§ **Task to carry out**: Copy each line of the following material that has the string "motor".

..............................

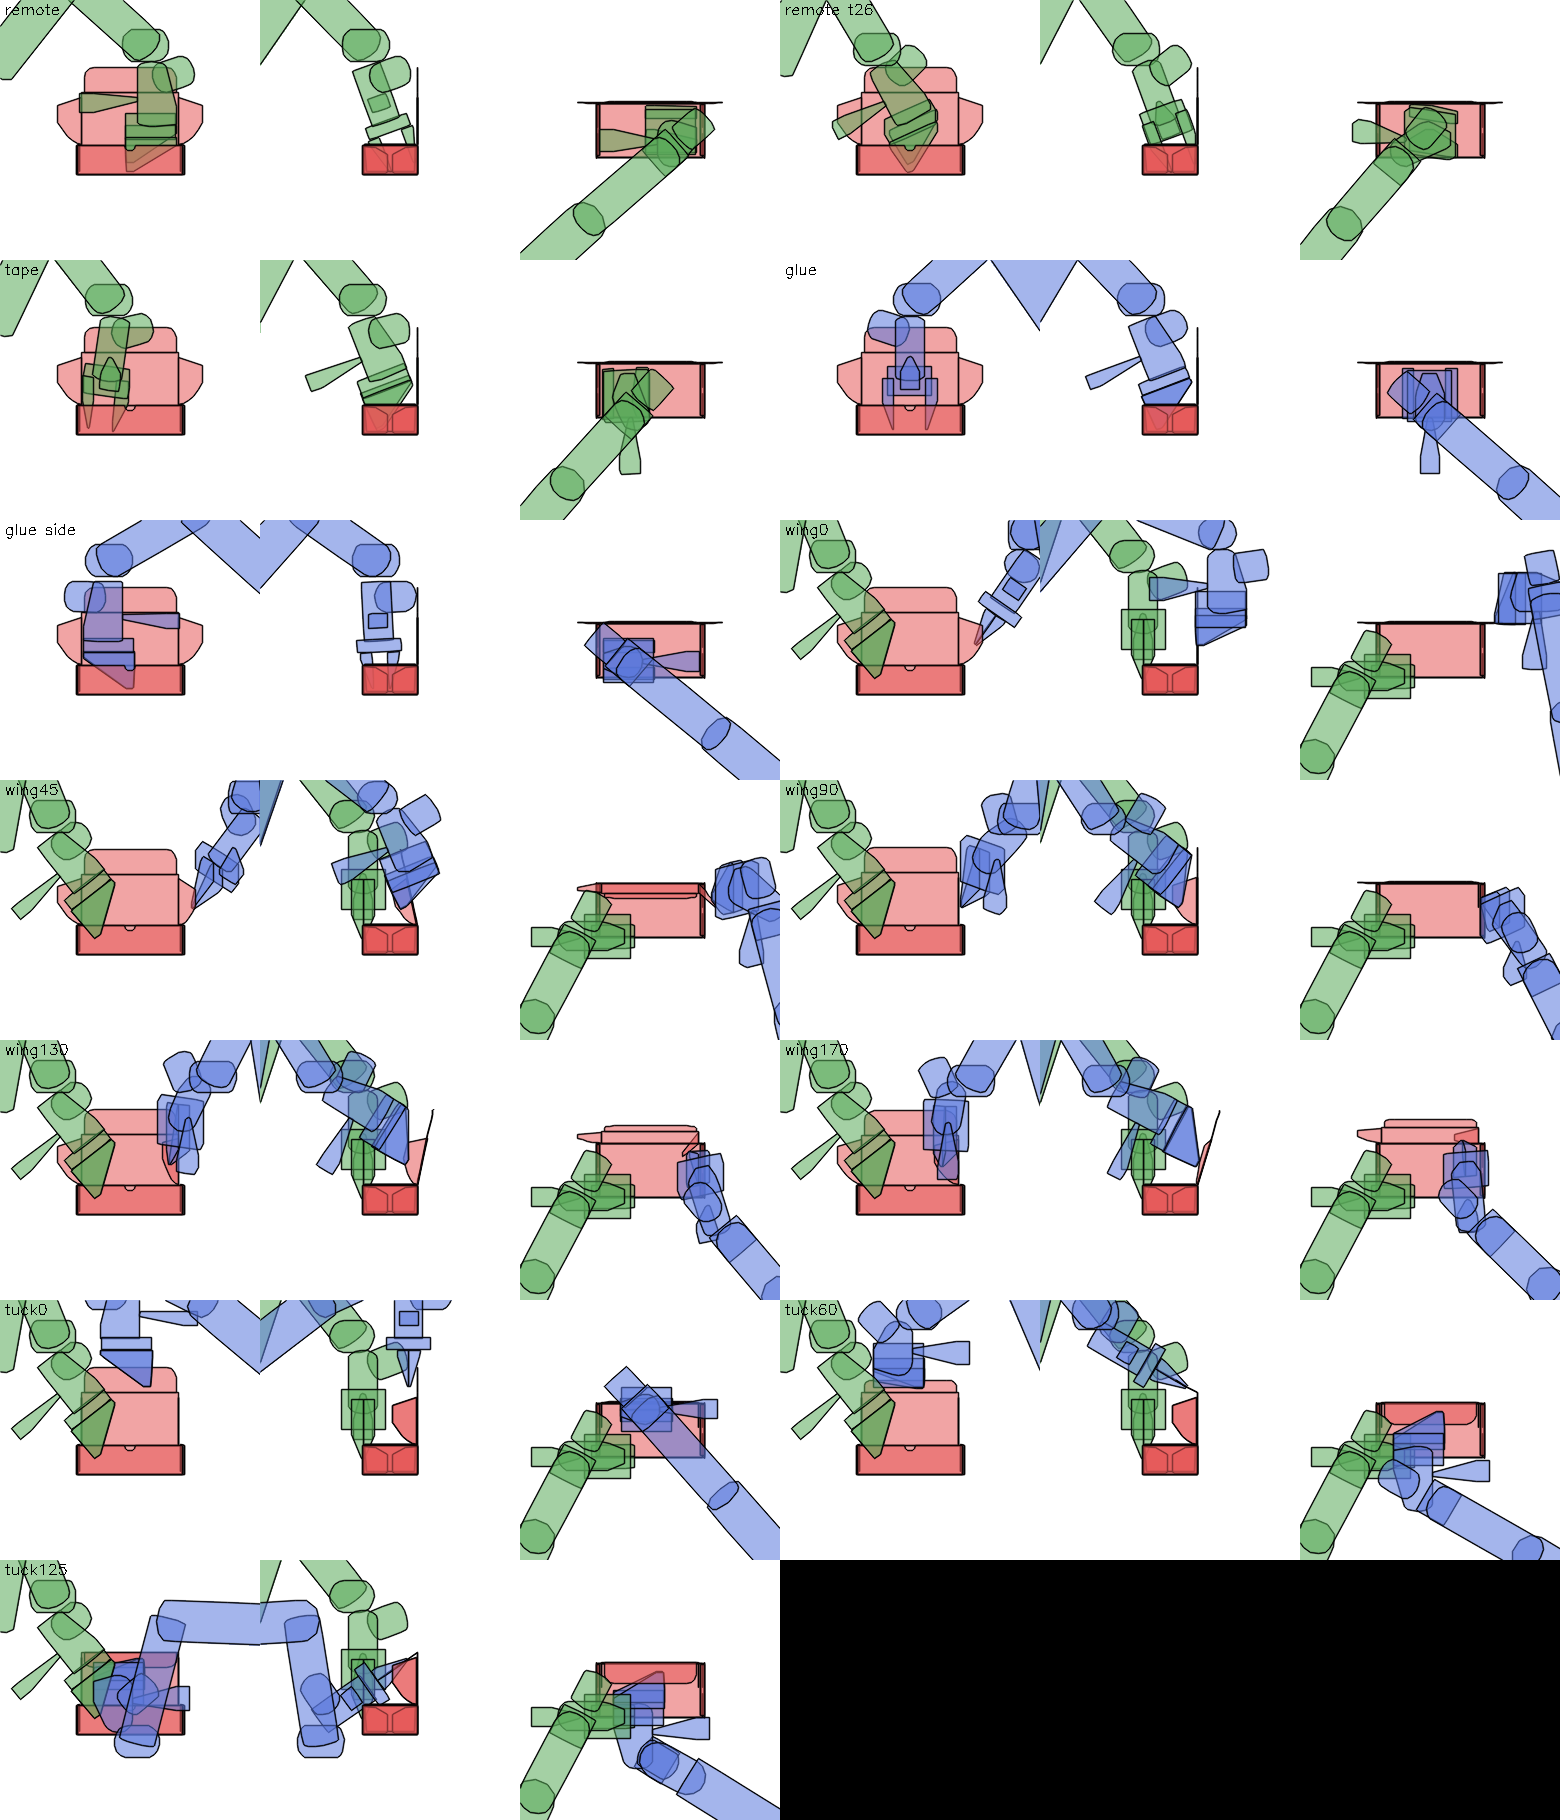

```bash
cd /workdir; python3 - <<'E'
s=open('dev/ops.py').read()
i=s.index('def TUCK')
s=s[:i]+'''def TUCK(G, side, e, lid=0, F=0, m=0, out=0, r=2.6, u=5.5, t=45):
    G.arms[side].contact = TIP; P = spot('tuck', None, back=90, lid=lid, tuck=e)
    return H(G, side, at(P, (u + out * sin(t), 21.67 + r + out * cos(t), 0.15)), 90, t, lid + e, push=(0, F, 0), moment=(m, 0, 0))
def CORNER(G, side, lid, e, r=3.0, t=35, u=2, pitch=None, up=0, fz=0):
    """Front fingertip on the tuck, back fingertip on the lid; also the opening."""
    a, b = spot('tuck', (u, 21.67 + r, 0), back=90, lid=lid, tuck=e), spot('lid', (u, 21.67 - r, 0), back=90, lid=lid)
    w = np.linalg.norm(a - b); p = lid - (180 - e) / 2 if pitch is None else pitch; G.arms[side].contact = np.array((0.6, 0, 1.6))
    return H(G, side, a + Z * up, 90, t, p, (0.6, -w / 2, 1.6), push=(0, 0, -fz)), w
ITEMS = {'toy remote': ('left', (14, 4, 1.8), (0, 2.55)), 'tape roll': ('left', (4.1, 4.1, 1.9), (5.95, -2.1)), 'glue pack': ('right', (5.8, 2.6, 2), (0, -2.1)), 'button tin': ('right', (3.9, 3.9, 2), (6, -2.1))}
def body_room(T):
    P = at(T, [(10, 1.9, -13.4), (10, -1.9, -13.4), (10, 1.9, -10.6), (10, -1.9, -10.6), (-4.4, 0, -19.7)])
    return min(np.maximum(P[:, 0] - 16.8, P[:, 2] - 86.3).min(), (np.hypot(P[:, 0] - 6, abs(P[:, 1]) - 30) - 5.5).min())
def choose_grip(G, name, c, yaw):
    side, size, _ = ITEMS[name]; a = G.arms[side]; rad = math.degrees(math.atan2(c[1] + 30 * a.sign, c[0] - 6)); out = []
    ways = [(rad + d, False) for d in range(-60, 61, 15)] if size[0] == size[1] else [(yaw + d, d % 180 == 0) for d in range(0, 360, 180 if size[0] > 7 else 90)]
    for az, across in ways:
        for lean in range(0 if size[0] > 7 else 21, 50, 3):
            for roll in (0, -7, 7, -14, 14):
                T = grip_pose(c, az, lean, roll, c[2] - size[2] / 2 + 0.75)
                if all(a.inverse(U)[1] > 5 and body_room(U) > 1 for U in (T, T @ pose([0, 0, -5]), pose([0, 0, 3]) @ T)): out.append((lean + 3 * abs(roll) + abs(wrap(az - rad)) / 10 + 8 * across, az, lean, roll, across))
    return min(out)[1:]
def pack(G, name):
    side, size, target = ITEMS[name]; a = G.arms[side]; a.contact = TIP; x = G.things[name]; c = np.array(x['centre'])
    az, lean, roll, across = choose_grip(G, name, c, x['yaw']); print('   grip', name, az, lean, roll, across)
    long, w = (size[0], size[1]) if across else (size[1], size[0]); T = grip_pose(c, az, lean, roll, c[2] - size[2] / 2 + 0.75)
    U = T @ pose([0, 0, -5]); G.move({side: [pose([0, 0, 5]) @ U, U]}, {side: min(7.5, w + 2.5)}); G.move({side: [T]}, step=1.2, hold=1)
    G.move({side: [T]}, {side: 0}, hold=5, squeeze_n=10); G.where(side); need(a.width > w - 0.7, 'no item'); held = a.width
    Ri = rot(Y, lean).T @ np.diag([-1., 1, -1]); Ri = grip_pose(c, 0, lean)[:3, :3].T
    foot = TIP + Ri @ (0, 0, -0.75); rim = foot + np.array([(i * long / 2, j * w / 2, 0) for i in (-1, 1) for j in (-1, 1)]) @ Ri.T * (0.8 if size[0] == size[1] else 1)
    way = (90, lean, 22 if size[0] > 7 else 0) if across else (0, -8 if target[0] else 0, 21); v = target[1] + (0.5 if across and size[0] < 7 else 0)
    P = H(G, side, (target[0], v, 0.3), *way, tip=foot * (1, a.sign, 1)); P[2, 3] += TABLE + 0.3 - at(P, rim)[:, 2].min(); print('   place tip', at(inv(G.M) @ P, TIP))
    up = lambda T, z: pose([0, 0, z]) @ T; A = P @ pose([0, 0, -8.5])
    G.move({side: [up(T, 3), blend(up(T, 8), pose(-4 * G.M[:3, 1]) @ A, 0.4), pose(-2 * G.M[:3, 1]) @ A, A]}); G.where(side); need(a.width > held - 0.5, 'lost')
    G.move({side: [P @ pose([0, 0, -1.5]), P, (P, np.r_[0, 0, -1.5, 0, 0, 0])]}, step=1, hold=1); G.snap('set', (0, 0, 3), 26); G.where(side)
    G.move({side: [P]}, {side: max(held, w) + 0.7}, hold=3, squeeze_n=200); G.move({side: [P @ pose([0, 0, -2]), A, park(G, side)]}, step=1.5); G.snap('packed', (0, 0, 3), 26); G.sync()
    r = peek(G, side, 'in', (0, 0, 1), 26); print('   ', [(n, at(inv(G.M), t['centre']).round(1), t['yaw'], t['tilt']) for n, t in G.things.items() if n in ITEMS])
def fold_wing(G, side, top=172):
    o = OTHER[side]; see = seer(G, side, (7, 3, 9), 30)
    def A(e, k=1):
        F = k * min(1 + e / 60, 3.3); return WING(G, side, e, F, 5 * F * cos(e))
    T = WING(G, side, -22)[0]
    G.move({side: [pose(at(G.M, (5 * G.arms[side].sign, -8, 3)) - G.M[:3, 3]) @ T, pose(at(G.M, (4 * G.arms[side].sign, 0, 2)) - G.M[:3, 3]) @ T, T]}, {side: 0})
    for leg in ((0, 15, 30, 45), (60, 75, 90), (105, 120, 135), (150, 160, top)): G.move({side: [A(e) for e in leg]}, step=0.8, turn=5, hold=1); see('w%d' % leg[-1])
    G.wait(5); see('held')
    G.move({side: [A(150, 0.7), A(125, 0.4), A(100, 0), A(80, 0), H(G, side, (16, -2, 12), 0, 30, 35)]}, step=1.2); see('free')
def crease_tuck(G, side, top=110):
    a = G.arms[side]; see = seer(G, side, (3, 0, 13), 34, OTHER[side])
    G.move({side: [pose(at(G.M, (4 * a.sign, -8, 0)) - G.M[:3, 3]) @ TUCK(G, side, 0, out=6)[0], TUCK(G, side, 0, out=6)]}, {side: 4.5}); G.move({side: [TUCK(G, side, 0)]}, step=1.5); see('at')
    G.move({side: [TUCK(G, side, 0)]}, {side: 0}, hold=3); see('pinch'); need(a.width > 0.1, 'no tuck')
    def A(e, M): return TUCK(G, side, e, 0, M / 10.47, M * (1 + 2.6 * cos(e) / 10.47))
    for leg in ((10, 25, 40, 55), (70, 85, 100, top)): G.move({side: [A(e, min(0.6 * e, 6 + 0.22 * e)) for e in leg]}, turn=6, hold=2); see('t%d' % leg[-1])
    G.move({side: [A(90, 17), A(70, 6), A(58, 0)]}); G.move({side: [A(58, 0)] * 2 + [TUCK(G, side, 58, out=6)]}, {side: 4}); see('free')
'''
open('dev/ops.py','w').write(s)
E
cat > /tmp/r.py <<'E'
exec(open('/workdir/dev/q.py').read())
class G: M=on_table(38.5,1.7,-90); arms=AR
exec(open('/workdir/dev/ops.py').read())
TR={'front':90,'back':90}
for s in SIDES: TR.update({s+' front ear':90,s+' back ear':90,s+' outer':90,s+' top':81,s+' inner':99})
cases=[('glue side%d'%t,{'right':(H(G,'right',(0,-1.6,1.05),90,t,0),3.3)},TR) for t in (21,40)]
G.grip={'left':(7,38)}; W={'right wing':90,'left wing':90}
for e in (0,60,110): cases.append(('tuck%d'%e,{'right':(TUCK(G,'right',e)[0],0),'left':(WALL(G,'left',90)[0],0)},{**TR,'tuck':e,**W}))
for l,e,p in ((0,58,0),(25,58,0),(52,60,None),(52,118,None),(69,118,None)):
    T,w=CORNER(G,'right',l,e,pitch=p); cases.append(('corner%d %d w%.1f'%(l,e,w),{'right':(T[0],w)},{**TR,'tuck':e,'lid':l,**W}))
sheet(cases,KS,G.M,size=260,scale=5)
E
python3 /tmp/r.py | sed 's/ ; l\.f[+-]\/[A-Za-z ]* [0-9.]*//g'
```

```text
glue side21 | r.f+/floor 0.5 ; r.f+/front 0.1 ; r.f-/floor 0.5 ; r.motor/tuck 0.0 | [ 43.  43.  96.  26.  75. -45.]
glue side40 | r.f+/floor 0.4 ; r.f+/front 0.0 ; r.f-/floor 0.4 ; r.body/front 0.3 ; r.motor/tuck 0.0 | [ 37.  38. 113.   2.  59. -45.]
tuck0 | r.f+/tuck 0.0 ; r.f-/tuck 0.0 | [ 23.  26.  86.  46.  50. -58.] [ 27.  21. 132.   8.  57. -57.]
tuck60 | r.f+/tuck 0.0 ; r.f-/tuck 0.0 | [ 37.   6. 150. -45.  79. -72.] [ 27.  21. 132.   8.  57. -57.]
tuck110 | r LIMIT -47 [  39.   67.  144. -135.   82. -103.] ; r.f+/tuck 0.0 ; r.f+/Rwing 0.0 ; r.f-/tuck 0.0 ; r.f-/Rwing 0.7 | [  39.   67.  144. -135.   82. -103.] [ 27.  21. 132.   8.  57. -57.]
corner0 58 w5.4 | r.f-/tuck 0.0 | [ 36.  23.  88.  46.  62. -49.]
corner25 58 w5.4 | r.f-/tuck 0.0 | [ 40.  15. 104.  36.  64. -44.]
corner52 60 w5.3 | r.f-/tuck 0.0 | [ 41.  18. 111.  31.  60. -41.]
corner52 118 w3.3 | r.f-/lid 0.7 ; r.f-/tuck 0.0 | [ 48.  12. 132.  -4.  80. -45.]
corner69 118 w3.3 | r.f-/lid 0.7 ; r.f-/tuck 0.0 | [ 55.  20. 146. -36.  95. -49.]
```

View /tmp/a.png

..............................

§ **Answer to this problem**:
glue side21 | r.f+/floor 0.5 ; r.f+/front 0.1 ; r.f-/floor 0.5 ; r.motor/tuck 0.0 | [ 43.  43.  96.  26.  75. -45.]
glue side40 | r.f+/floor 0.4 ; r.f+/front 0.0 ; r.f-/floor 0.4 ; r.body/front 0.3 ; r.motor/tuck 0.0 | [ 37.  38. 113.   2.  59. -45.]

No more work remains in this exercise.